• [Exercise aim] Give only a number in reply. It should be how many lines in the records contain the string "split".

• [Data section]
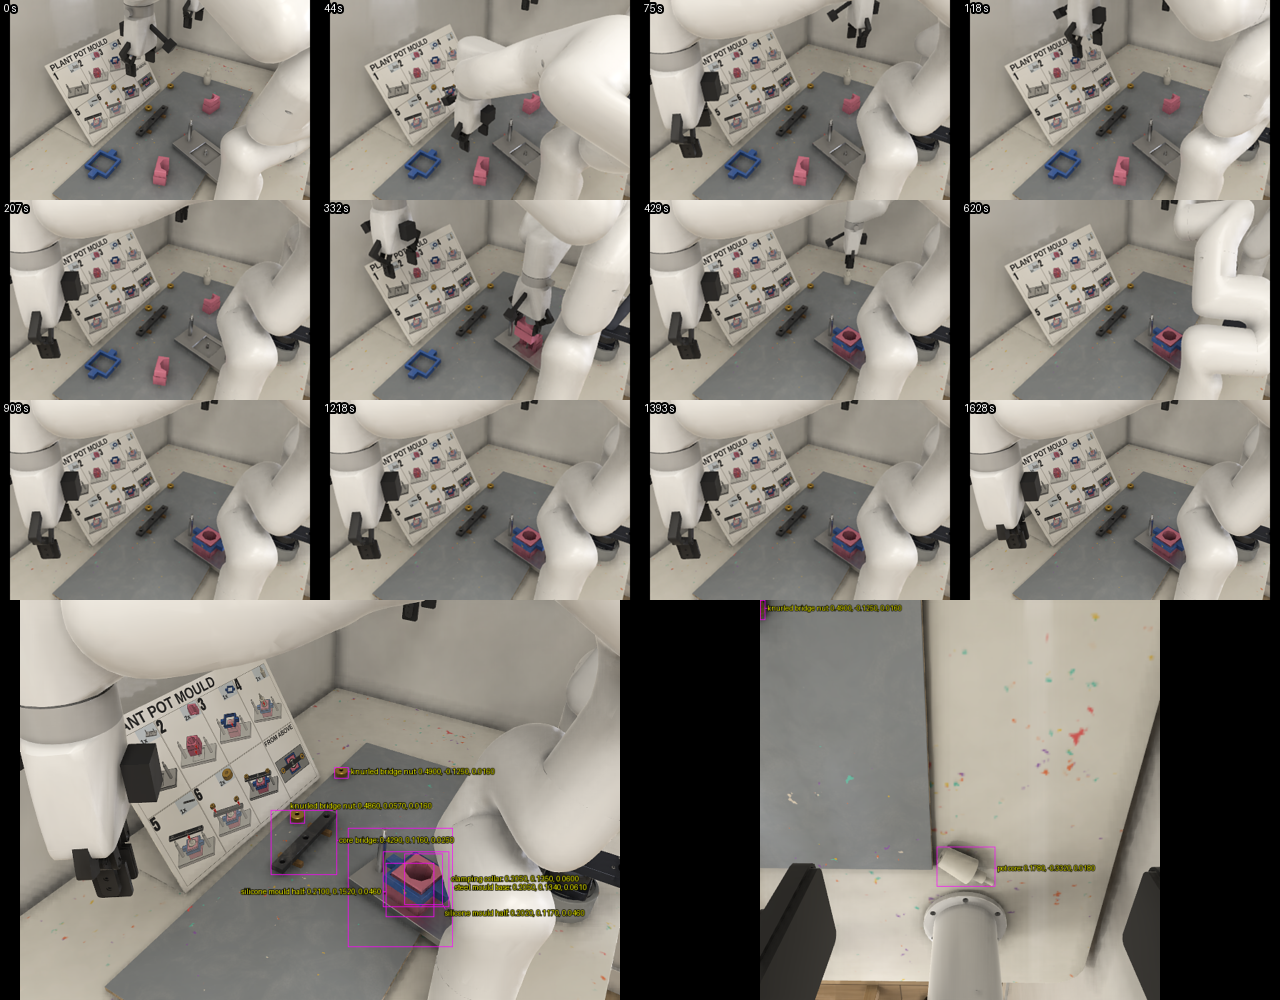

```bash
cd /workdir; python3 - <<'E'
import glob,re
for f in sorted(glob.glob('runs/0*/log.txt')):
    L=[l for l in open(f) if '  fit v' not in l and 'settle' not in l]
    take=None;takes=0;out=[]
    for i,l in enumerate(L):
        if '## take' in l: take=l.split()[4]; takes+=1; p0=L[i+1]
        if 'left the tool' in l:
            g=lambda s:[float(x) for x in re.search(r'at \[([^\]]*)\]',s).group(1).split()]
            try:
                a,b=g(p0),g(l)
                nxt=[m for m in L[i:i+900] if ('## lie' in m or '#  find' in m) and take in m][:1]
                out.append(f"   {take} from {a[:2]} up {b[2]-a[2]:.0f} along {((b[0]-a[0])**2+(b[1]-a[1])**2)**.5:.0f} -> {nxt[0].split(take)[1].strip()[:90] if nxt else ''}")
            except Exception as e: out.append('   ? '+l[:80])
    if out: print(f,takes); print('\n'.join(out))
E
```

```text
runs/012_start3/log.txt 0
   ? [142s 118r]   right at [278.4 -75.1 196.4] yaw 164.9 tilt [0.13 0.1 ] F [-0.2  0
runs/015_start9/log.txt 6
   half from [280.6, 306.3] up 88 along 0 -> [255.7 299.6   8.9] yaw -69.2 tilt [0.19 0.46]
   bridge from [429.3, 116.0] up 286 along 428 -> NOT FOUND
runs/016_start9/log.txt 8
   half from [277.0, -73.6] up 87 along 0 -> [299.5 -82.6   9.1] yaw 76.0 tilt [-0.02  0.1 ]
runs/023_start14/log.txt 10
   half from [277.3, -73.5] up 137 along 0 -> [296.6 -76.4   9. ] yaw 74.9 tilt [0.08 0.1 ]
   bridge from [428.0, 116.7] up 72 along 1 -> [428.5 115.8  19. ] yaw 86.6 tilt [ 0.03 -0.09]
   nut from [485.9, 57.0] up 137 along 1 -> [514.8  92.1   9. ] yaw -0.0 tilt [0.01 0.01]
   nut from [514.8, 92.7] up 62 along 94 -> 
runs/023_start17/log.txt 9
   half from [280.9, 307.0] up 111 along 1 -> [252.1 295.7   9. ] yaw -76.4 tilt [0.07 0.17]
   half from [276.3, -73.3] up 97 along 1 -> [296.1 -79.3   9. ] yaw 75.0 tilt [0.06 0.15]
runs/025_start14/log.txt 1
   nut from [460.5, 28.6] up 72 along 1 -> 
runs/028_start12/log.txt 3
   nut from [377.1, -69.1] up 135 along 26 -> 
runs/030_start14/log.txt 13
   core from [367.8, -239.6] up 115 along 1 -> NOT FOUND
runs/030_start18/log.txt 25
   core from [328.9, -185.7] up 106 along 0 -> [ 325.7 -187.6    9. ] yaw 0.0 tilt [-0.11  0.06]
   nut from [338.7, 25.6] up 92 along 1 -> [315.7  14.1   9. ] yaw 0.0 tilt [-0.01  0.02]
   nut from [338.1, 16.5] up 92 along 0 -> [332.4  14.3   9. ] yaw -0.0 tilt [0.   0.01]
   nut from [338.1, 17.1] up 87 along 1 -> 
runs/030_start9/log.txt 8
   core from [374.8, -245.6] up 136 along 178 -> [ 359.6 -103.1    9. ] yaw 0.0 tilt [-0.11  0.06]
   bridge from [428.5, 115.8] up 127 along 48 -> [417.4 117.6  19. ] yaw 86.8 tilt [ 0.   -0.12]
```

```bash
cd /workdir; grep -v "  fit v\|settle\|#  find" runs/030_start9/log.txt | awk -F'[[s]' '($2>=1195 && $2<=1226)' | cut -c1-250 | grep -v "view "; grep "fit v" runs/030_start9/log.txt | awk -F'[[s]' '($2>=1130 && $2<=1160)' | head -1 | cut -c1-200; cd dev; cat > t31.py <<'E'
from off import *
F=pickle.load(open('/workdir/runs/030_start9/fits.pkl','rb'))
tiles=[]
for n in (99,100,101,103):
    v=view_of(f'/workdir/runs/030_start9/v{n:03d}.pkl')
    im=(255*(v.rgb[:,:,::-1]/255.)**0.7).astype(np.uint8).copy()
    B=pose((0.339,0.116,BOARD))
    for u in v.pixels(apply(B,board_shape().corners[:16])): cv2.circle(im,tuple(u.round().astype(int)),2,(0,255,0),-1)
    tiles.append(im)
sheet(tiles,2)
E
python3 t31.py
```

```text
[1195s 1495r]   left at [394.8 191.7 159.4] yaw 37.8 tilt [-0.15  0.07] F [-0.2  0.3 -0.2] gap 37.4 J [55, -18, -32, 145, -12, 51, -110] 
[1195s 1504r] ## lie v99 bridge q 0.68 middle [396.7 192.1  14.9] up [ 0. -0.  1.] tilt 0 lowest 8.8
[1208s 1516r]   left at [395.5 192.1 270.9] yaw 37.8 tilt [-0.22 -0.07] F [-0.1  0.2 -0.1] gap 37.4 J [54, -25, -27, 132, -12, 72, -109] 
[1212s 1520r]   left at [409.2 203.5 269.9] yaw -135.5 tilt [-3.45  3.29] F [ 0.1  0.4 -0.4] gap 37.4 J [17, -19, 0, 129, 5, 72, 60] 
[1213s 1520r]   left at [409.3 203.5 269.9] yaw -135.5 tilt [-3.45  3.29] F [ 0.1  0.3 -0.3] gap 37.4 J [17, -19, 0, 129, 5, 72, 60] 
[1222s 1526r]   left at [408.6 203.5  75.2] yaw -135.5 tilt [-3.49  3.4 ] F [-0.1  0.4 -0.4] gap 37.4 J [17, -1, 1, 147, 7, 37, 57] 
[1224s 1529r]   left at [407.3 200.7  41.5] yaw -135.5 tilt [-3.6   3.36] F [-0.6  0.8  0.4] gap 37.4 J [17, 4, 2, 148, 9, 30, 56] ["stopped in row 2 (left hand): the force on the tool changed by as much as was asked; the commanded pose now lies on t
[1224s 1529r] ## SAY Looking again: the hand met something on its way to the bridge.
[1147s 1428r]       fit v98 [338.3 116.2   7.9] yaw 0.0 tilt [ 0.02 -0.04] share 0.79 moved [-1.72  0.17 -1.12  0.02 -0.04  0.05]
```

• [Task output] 3